I am no metallurgist or engineer, but I’ve made an educated guess about the reason for the crack.  First, the crack seems to follow a parting line of some sort that is visible in the picture above; therefore, it’s entirely possible that there was a slight flaw in the casting that finally exposed itself after 60+ years and over 100,000 miles.  Second, the car spent the first 25 years of its life in Florida, where straight water was likely used in the cooling system.  Third, the block was hot tanked only a few years before this crack anecdotally appeared.  Finally, the cylinder head was removed and retorqued twice in my ownership before the crack appeared.  It’s likely that some combination of those four contributed to the problem, perhaps in addition to an overheating problem that had been overlooked for quite some time when I bought the car back in 2005.

In total, I probably used 30-35 pins to repair the crack, which was about four inches long.

After adding the extra pins, I pressurized the system again and it held 19 psi for two and a half hours without any leaks.  Of course, there are still plenty of opportunities for heartbreak here.  I haven’t run the engine yet (I need a new head gasket and other assorted goodies to reassemble everything), so heating and cooling cycles could still affect my repair, as could the rigors of a running engine.  Other cracks could also form around the original crack.  On the other hand, I’ve heard excellent reports of this stitching process, and the threads lock the pins and the block together for a really nice repair; my machinist also mentioned that he’s successfully pinned blocks and saw no reason why I couldn’t save mine.  At any rate, I’ll drop a few GM sealing pellets in the radiator for good measure and say a quick prayer to the gods of internal combustion.  I’ll probably also run the engine for a while with the pushrod cover off to see if everything holds up.
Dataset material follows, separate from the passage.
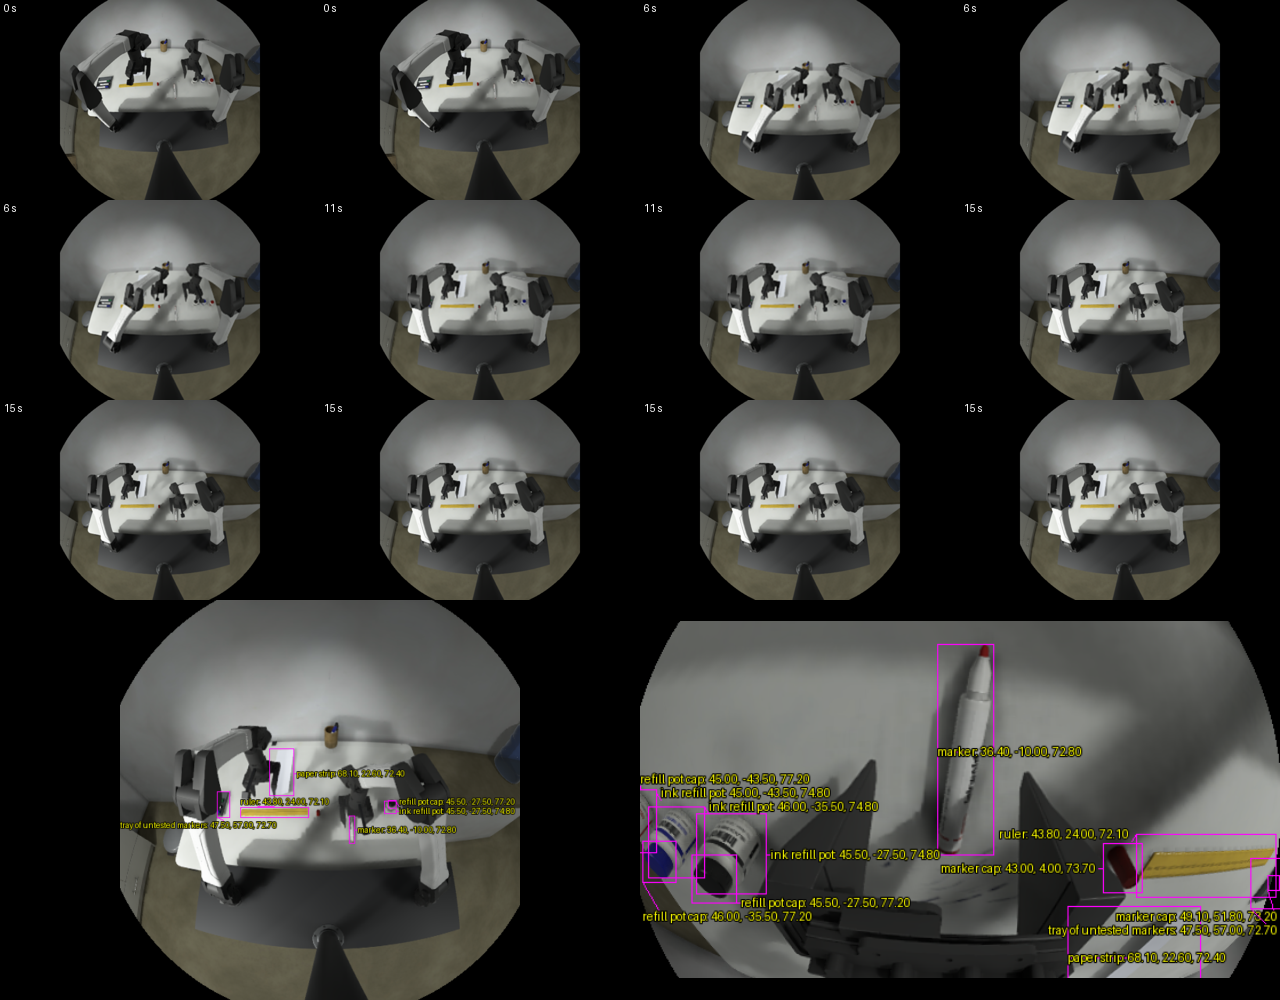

Even if it doesn’t, this was a method worth trying.  Buick 263 blocks are almost 70 years old and not sitting in every garage or barn in America, and there is no guarantee that another block would be any better in a variety of ways.  Second, the whole stitching kit cost me $200, which is inexpensive enough that even if it fails, it is worth the attempt, and if it lasts, it is an even better deal.  Only time, in any of its myriad formats, will tell.